WikiLeaks Files contributors' report sparks debate in Latin America
WikiLeaks Files contributors Alexander Main and Dan Beeton’s recent article for Jacobin—an analysis of leaked diplomatic cables regarding U.S./Latin American relations—is fueling political debate across the hemisphere.
Main and Beeton’s report sheds light on the U.S. government’s efforts to push their neoliberal agenda—and suppress rising anti-neoliberal sentiment. Despite the State Department's claims that “the U.S. doesn’t interfere in the internal politics of other countries,” the article makes it clear that U.S. intervention into Latin American politics is the norm. From coercive measures and financial leverage to material support for groups opposing left governments, the U.S. repeatedly attempted to control Latin American politics.
Numerous Latin American media outlets—including Página/12, Página Siete, eju!, TeleSur, and La Jornada, El Telégrafo—reported on the cables.
On October 3, The Bolivian Minister of the President, Juan Ramón Quintana held a press conference to discuss the cables, denouncing the U.S.’s “planes... de desestabilización” (destabilizing plans). He called for in-depth investigation into the WikiLeaks cables.
Some reporting misrepresented Beeton and Main’s findings: a number of articles claimed that they had uncovered U.S. government support, or even plans, for an assassination of Bolivian president Evo Morales or a coup. In truth, the cables merely reveal U.S. diplomats making plans in case of such events.
The U.S. embassy issued a statement denying plans to topple the Bolivian government.
Main and Beeton noted that “a U.S. embassy cable from La Paz in 2008, during a violent secessionist movement, took the possibility of Evo Morales’s death or overthrow seriously." But, they added in a note of clarification:
Neither that cable, nor any others we have seen, reveal any U.S. plans to cause Morales's death. The cable relates to preparations to protect U.S. officials and citizens amid the growing violence in areas such as Santa Cruz. E.g., it reads in part: “Post already sent a warden message warning American citizens about possible violence on September 24 and will send another warden message alerting American citizens to the fact that American Airlines has canceled flights into Bolivia until September 29. All official Americans have been relocated from Santa Cruz.”
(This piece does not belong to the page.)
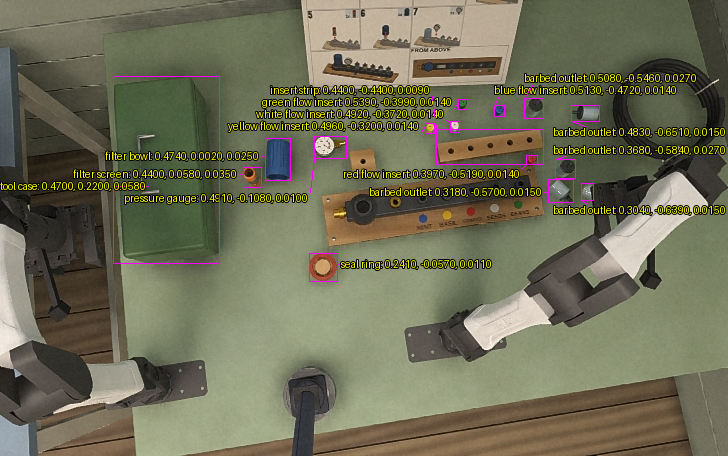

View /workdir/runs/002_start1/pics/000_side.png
Some Bolivian opposition media outlets like Página Siete have also misreported Main and Beeton's clarification by saying that the authors had "publicly denied that there had been a plan to assassinate Morales, nor for a coup d'etat."
Dan Beeton refuted the misleading media coverage, clarifying:
We [Beeton and Main] are not saying that the U.S. does or does not have a plan to assassinate or overthrow Morales—just that the cables we analyzed for the book and our Jacobin article do not provide evidence of such a plan. The cables reveal very questionable conduct by the U.S. embassy—including meetings with members of the opposition who talked openly of violence and property destruction as a tactic to pressure the Morales government, and the fact that the Embassy would prepare for Morales's possible death or ouster without alerting the Morales government of its concerns.